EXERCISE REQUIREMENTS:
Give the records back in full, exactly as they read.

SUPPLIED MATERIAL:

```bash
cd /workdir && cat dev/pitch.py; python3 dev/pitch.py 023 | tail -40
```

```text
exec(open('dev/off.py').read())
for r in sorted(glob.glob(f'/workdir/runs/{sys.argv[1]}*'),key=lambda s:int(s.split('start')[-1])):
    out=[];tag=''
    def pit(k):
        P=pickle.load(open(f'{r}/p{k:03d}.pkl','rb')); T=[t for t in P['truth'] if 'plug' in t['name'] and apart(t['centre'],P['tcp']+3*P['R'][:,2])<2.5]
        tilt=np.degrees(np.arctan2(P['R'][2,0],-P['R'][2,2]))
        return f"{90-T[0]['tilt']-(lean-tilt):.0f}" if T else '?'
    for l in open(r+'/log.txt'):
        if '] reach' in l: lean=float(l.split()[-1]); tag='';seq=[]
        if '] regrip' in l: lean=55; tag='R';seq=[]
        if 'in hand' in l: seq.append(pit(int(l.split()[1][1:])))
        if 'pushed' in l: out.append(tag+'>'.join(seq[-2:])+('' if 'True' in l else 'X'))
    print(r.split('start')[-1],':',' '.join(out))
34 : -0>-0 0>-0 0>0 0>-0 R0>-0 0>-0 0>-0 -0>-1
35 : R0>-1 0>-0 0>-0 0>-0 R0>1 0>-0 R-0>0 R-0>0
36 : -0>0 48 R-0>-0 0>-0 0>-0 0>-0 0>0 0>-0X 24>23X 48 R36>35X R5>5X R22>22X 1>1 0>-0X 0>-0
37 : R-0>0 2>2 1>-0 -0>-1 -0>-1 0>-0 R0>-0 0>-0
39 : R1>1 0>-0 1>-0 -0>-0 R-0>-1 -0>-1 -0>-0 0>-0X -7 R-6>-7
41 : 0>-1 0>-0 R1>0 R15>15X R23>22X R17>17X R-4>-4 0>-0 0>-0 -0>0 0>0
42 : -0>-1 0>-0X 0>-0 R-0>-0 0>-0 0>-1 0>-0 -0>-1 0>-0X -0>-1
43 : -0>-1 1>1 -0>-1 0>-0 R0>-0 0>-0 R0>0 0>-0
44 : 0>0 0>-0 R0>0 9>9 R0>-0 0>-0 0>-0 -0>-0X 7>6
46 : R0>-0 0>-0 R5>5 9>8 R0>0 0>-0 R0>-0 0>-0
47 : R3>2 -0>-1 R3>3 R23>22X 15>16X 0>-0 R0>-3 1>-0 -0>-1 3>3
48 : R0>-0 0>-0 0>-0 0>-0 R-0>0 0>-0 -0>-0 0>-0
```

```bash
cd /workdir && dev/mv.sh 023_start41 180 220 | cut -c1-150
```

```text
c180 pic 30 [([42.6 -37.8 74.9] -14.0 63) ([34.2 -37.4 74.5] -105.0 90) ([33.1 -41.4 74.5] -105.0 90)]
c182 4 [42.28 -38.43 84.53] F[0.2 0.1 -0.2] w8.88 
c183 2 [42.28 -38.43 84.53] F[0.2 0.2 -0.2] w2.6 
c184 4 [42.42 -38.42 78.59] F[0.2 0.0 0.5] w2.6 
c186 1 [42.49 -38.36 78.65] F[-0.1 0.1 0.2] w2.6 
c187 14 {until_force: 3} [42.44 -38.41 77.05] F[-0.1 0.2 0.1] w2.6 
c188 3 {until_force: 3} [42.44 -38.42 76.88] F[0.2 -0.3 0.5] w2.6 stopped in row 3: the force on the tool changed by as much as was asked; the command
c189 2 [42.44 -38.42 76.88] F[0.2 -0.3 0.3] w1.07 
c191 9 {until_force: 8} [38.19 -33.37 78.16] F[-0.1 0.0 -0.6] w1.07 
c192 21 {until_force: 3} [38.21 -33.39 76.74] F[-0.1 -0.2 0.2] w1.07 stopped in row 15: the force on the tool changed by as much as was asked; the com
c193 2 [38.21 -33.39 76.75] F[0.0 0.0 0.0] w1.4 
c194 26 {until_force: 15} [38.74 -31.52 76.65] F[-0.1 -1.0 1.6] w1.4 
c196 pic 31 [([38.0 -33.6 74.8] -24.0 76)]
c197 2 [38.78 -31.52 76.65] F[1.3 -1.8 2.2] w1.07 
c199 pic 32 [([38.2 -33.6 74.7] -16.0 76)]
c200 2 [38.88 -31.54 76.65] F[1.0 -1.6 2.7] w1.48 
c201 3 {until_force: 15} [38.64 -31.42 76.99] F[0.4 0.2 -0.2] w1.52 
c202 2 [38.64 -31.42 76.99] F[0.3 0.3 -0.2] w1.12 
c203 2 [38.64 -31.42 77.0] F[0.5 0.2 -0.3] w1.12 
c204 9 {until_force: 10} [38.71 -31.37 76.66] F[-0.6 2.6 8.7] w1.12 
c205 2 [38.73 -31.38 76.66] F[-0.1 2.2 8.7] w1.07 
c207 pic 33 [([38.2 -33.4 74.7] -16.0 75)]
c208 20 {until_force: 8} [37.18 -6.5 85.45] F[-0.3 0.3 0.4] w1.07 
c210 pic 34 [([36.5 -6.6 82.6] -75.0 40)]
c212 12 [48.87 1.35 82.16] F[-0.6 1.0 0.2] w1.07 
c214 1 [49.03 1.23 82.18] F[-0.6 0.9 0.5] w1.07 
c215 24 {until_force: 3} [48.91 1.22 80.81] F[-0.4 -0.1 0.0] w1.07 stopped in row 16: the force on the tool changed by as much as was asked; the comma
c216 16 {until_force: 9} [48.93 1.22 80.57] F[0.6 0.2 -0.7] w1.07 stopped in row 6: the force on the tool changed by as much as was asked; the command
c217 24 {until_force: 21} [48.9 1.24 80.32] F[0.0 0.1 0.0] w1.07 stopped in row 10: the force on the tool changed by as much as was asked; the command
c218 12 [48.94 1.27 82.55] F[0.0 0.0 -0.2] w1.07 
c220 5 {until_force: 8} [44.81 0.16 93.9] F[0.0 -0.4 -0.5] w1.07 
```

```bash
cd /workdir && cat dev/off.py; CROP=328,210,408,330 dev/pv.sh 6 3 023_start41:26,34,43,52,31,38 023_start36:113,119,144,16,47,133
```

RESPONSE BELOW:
```bash
cd /workdir && cat dev/pitch.py; python3 dev/pitch.py 023 | tail -40
```

```text
exec(open('dev/off.py').read())
for r in sorted(glob.glob(f'/workdir/runs/{sys.argv[1]}*'),key=lambda s:int(s.split('start')[-1])):
    out=[];tag=''
    def pit(k):
        P=pickle.load(open(f'{r}/p{k:03d}.pkl','rb')); T=[t for t in P['truth'] if 'plug' in t['name'] and apart(t['centre'],P['tcp']+3*P['R'][:,2])<2.5]
        tilt=np.degrees(np.arctan2(P['R'][2,0],-P['R'][2,2]))
        return f"{90-T[0]['tilt']-(lean-tilt):.0f}" if T else '?'
    for l in open(r+'/log.txt'):
        if '] reach' in l: lean=float(l.split()[-1]); tag='';seq=[]
        if '] regrip' in l: lean=55; tag='R';seq=[]
        if 'in hand' in l: seq.append(pit(int(l.split()[1][1:])))
        if 'pushed' in l: out.append(tag+'>'.join(seq[-2:])+('' if 'True' in l else 'X'))
    print(r.split('start')[-1],':',' '.join(out))
34 : -0>-0 0>-0 0>0 0>-0 R0>-0 0>-0 0>-0 -0>-1
35 : R0>-1 0>-0 0>-0 0>-0 R0>1 0>-0 R-0>0 R-0>0
36 : -0>0 48 R-0>-0 0>-0 0>-0 0>-0 0>0 0>-0X 24>23X 48 R36>35X R5>5X R22>22X 1>1 0>-0X 0>-0
37 : R-0>0 2>2 1>-0 -0>-1 -0>-1 0>-0 R0>-0 0>-0
39 : R1>1 0>-0 1>-0 -0>-0 R-0>-1 -0>-1 -0>-0 0>-0X -7 R-6>-7
41 : 0>-1 0>-0 R1>0 R15>15X R23>22X R17>17X R-4>-4 0>-0 0>-0 -0>0 0>0
42 : -0>-1 0>-0X 0>-0 R-0>-0 0>-0 0>-1 0>-0 -0>-1 0>-0X -0>-1
43 : -0>-1 1>1 -0>-1 0>-0 R0>-0 0>-0 R0>0 0>-0
44 : 0>0 0>-0 R0>0 9>9 R0>-0 0>-0 0>-0 -0>-0X 7>6
46 : R0>-0 0>-0 R5>5 9>8 R0>0 0>-0 R0>-0 0>-0
47 : R3>2 -0>-1 R3>3 R23>22X 15>16X 0>-0 R0>-3 1>-0 -0>-1 3>3
48 : R0>-0 0>-0 0>-0 0>-0 R-0>0 0>-0 -0>-0 0>-0
```

```bash
cd /workdir && dev/mv.sh 023_start41 180 220 | cut -c1-150
```

```text
c180 pic 30 [([42.6 -37.8 74.9] -14.0 63) ([34.2 -37.4 74.5] -105.0 90) ([33.1 -41.4 74.5] -105.0 90)]
c182 4 [42.28 -38.43 84.53] F[0.2 0.1 -0.2] w8.88 
c183 2 [42.28 -38.43 84.53] F[0.2 0.2 -0.2] w2.6 
c184 4 [42.42 -38.42 78.59] F[0.2 0.0 0.5] w2.6 
c186 1 [42.49 -38.36 78.65] F[-0.1 0.1 0.2] w2.6 
c187 14 {until_force: 3} [42.44 -38.41 77.05] F[-0.1 0.2 0.1] w2.6 
c188 3 {until_force: 3} [42.44 -38.42 76.88] F[0.2 -0.3 0.5] w2.6 stopped in row 3: the force on the tool changed by as much as was asked; the command
c189 2 [42.44 -38.42 76.88] F[0.2 -0.3 0.3] w1.07 
c191 9 {until_force: 8} [38.19 -33.37 78.16] F[-0.1 0.0 -0.6] w1.07 
c192 21 {until_force: 3} [38.21 -33.39 76.74] F[-0.1 -0.2 0.2] w1.07 stopped in row 15: the force on the tool changed by as much as was asked; the com
c193 2 [38.21 -33.39 76.75] F[0.0 0.0 0.0] w1.4 
c194 26 {until_force: 15} [38.74 -31.52 76.65] F[-0.1 -1.0 1.6] w1.4 
c196 pic 31 [([38.0 -33.6 74.8] -24.0 76)]
c197 2 [38.78 -31.52 76.65] F[1.3 -1.8 2.2] w1.07 
c199 pic 32 [([38.2 -33.6 74.7] -16.0 76)]
c200 2 [38.88 -31.54 76.65] F[1.0 -1.6 2.7] w1.48 
c201 3 {until_force: 15} [38.64 -31.42 76.99] F[0.4 0.2 -0.2] w1.52 
c202 2 [38.64 -31.42 76.99] F[0.3 0.3 -0.2] w1.12 
c203 2 [38.64 -31.42 77.0] F[0.5 0.2 -0.3] w1.12 
c204 9 {until_force: 10} [38.71 -31.37 76.66] F[-0.6 2.6 8.7] w1.12 
c205 2 [38.73 -31.38 76.66] F[-0.1 2.2 8.7] w1.07 
c207 pic 33 [([38.2 -33.4 74.7] -16.0 75)]
c208 20 {until_force: 8} [37.18 -6.5 85.45] F[-0.3 0.3 0.4] w1.07 
c210 pic 34 [([36.5 -6.6 82.6] -75.0 40)]
c212 12 [48.87 1.35 82.16] F[-0.6 1.0 0.2] w1.07 
c214 1 [49.03 1.23 82.18] F[-0.6 0.9 0.5] w1.07 
c215 24 {until_force: 3} [48.91 1.22 80.81] F[-0.4 -0.1 0.0] w1.07 stopped in row 16: the force on the tool changed by as much as was asked; the comma
c216 16 {until_force: 9} [48.93 1.22 80.57] F[0.6 0.2 -0.7] w1.07 stopped in row 6: the force on the tool changed by as much as was asked; the command
c217 24 {until_force: 21} [48.9 1.24 80.32] F[0.0 0.1 0.0] w1.07 stopped in row 10: the force on the tool changed by as much as was asked; the command
c218 12 [48.94 1.27 82.55] F[0.0 0.0 -0.2] w1.07 
c220 5 {until_force: 8} [44.81 0.16 93.9] F[0.0 -0.4 -0.5] w1.07 
```

```bash
cd /workdir && cat dev/off.py; CROP=328,210,408,330 dev/pv.sh 6 3 023_start41:26,34,43,52,31,38 023_start36:113,119,144,16,47,133
```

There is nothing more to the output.